Q2 to Test Resilient Stocks, Inflation Peak: Global Market Themes for Week Ahead

As the second quarter unfolds, the bigger question is when runaway inflation will finally peak.

Federal Reserve minutes and a meeting of the Reserve Bank of Australia will provide insight into the thinking of rate setters. The resilience of equities and the Russian ruble could be tested.

Here is your week ahead in the markets:


Federal Reserve Board Chairman Jerome Powell speaks during lunch at the 2022 NABE Economic Policy Conference at the Ritz-Carlton on March 21 in Washington.Samuel Corum/Getty Images

Judging by the inversion, albeit brief, of a closely watched portion of the Treasury yield curve, US recession risks are rising.

An inverted curve has a strong track record for predicting recessions, but how to interpret recent bond movements presents a conundrum for investors. After the Federal Reserve meeting on March 16 offered a glowing assessment of the economic outlook, stocks are taking the bond sell-off in stride.

On Wednesday, the minutes of that Fed meeting should show how politicians see the picture. They have already signaled larger rate hikes to rein in inflation, which is at a four-decade high. Details about how quickly the Fed could shrink its $9 trillion balance sheet, a risk some believe markets are underestimating, would also be key.

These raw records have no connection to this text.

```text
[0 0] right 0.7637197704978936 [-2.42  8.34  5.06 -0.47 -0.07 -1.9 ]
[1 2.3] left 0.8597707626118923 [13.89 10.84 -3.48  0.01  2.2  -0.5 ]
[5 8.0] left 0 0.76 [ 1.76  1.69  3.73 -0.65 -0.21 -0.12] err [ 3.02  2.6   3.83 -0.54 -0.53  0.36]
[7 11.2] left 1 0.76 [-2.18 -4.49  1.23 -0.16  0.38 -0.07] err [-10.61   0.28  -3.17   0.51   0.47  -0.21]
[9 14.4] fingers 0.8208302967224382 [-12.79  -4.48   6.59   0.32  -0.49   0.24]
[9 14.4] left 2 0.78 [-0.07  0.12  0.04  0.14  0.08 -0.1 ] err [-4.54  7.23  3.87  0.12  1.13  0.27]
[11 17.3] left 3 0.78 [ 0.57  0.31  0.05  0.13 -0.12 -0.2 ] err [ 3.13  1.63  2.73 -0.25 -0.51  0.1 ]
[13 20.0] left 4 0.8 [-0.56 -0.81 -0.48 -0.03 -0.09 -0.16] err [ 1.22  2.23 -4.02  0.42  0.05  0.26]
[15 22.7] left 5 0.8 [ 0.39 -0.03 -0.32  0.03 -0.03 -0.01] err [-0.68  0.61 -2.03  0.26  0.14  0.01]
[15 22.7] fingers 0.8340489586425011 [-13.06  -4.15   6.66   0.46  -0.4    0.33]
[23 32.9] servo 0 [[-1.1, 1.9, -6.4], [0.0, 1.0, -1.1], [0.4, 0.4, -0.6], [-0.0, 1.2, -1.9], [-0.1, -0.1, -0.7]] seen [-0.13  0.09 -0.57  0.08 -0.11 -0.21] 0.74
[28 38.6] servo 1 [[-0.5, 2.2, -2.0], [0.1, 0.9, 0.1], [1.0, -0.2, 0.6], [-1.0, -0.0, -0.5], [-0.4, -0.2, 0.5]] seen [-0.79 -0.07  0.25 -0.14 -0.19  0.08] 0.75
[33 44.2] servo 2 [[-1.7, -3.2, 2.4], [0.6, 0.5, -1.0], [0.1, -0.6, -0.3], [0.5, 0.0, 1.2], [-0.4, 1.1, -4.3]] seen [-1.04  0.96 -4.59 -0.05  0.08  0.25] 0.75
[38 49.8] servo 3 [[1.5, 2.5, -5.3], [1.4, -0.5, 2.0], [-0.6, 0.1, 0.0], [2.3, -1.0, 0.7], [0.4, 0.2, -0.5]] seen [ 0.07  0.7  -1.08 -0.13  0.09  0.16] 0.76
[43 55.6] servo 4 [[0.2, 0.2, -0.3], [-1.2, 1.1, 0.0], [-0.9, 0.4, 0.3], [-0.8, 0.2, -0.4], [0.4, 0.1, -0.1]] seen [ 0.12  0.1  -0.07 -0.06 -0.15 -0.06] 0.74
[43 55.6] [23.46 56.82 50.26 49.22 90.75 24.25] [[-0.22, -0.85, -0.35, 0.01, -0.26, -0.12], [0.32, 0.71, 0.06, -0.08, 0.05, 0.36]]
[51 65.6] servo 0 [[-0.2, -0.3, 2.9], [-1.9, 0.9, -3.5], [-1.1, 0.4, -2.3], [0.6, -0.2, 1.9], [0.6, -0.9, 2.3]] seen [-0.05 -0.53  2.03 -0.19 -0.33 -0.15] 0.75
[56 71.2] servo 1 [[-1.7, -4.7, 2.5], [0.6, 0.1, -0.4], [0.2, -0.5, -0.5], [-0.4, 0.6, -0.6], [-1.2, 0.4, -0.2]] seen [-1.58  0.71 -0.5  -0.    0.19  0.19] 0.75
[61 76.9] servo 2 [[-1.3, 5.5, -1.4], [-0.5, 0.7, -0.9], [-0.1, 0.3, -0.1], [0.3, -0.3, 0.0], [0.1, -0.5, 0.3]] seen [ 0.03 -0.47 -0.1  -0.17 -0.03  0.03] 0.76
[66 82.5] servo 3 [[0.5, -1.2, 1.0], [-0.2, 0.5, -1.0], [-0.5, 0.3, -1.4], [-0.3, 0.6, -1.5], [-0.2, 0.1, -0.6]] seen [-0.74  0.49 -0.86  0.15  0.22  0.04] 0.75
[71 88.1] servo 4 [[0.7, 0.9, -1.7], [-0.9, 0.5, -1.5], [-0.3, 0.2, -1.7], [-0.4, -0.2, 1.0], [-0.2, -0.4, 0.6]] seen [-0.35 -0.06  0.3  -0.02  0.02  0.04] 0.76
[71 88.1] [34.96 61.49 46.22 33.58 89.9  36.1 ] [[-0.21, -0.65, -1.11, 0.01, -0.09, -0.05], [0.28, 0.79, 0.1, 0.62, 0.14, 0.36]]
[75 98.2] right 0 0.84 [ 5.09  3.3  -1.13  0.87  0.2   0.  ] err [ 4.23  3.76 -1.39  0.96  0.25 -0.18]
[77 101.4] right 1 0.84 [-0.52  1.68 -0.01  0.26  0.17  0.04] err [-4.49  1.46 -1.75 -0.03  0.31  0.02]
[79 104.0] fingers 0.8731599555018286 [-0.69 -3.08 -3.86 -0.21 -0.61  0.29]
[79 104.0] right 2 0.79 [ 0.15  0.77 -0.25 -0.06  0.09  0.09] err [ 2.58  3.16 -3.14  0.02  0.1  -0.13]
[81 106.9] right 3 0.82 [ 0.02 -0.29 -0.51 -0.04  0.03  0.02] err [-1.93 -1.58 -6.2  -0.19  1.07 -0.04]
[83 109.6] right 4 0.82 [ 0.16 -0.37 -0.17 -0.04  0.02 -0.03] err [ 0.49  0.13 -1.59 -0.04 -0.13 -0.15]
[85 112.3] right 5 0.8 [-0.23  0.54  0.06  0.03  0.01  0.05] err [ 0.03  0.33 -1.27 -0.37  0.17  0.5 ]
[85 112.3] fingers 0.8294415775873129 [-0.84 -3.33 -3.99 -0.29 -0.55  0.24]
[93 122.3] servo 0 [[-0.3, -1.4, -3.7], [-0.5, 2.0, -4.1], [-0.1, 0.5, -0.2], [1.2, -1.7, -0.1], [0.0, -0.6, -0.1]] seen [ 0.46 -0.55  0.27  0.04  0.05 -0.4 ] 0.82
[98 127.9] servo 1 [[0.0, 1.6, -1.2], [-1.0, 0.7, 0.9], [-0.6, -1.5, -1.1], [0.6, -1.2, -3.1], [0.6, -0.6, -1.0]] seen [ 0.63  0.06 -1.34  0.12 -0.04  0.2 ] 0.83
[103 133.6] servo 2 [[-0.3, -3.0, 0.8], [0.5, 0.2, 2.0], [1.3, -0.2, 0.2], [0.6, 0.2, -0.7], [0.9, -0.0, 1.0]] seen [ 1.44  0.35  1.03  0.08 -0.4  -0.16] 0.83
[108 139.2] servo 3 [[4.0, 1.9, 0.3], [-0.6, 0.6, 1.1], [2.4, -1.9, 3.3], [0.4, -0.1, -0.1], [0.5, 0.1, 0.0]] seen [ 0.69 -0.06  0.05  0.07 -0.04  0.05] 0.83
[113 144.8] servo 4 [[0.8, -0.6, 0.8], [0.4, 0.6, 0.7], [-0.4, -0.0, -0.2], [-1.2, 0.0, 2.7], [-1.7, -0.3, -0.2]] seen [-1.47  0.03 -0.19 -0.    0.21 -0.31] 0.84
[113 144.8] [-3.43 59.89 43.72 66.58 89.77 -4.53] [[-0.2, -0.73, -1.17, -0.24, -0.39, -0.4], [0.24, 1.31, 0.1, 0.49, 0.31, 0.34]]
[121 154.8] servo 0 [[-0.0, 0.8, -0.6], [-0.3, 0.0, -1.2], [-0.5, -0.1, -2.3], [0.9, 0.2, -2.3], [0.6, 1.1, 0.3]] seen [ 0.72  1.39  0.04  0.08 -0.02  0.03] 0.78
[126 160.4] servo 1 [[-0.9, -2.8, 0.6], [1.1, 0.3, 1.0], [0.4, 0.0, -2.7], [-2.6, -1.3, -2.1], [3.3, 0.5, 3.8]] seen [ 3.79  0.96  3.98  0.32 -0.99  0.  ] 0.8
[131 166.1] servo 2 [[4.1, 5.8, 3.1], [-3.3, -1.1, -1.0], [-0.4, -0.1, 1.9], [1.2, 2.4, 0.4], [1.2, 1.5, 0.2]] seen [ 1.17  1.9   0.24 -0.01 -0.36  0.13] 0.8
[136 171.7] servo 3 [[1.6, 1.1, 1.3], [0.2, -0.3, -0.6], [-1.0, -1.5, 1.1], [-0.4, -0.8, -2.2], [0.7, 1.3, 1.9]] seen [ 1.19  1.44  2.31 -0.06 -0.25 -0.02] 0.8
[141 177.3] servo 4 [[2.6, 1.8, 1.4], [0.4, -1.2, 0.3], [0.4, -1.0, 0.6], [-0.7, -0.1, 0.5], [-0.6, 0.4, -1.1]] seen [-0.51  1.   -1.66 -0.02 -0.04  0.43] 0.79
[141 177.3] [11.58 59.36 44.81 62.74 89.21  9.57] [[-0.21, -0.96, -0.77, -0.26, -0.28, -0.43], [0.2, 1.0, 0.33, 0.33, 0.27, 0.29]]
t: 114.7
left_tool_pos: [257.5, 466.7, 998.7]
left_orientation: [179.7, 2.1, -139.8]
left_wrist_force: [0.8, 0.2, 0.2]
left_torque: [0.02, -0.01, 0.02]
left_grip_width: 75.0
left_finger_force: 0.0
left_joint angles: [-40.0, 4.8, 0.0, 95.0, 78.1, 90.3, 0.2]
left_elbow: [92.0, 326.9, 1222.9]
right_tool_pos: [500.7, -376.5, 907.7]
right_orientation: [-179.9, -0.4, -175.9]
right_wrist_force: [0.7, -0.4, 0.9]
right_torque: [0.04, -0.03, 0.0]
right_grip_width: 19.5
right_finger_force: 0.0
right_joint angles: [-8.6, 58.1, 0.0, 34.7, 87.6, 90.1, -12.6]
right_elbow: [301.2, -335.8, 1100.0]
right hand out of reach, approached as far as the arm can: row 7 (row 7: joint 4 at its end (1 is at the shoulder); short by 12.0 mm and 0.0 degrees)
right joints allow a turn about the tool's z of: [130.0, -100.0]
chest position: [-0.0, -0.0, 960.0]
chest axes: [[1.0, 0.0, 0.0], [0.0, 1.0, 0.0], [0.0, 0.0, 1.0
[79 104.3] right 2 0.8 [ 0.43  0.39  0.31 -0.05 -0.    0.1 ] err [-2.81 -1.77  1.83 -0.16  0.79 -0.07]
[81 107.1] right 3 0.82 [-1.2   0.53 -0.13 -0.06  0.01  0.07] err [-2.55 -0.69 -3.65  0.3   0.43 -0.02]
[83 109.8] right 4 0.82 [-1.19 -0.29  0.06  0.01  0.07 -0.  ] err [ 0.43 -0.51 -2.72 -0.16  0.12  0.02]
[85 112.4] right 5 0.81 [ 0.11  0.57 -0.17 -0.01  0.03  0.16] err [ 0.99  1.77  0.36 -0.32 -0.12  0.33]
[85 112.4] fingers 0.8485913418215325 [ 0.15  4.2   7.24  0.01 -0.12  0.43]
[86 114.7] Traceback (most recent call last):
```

A man walks past the Bank of Japan headquarters in Tokyo, Japan, on May 22, 2020.KIM KYUNG-HOON/Reuters

The Bank of Japan has put its money where its mouth is, demonstrating its position as the world’s most dovish major central bank. His standing offer to buy benchmark government bonds signals a powerful defense of his policy of yield curve control.

The effect of that binge is debatable: Yields have only dipped slightly from six-year highs, and that possibly had a lot to do with the drop in US Treasury yields from multi-year highs.

And there is a collateral victim of the BOJ’s big easing: the yen, which has reached depths not seen since 2015. While the BOJ maintains that a weaker currency is generally positive for the economy, the puzzlement of a row of government suggests a different opinion.

Meanwhile, Australia’s central bank meets on Tuesday and while no policy change is expected, the bank may go further in laying the groundwork for a rate hike. Markets expect one around June.


A trader works on the floor of the New York Stock Exchange (NYSE) on March 30.BRENDAN MCDERMID/Reuters

Two weeks ago, Wall Street’s S&P 500 and MSCI’s main global stock index were down 14% for the year and the Nasdaq was officially in sub-20% “bear” market territory.

Now? Although the war in Ukraine continues and interest rates are on the rise, the S&P 500 is back within 5% of its all-time high, the MSCI World has regained half of its decline, and the Nasdaq is down a more manageable 8%.

Analysts hope that as the dust settles, corporate profits will still look good and the dreaded “stagflation” scenario will be averted. TINA, or There Is No Alternative, is still alive and looking good.

The next earnings season is upon us, but if the Russia-Ukraine crisis leads to a new Iron Curtain, stocks will find it harder to defy gravity.


An illustration of a picture shows Russian ruble bills of various denominations on a table in Warsaw, Poland, on January 22, 2016.Kacper-Pempel/Reuters

The ruble has staged a remarkable recovery from record lows reached in the days following the Russian invasion of Ukraine on February 24. In onshore and offshore markets, where Western institutions trade with unauthorized Russian entities, the ruble is almost back to where it was before the invasion.

The increase is due in part to capital controls that suppressed the sale of rubles and artificially inflated the currency. But there is also a genuine improvement in Russia’s balance of payments as imports collapse and rising energy prices boost export earnings.

President Vladimir Putin’s demand for ruble payments for gas, and if European buyers agree, could be the next test of whether demand for the currency is real or designed.


The headquarters of the European Central Bank (ECB) in Frankfurt, Germany, on December 30, 2021.WOLFGANG RATTAY/Reuters

While the US yield curve inverted, a sea change was underway in eurozone bond markets with two-year yields on Germany, France and the Netherlands breaking above 0% for the first time. time since 2014.

Yields across the bloc ended March with their biggest monthly rise in around a decade, on expectations the ECB will soon boost its deposit rate from minus 0.5% to 0% and higher.

That would be a watershed moment for negative-yielding debt, whose global volumes topped $18 trillion in 2020. Savers, banks and pension funds should benefit; risky corporate debt and emerging markets that benefited from investors’ “hunting for yield” may lose out.

But calling for a change in trend in these volatile times is not easy. The next few days could show whether the yield’s moves above 0% are indeed durable.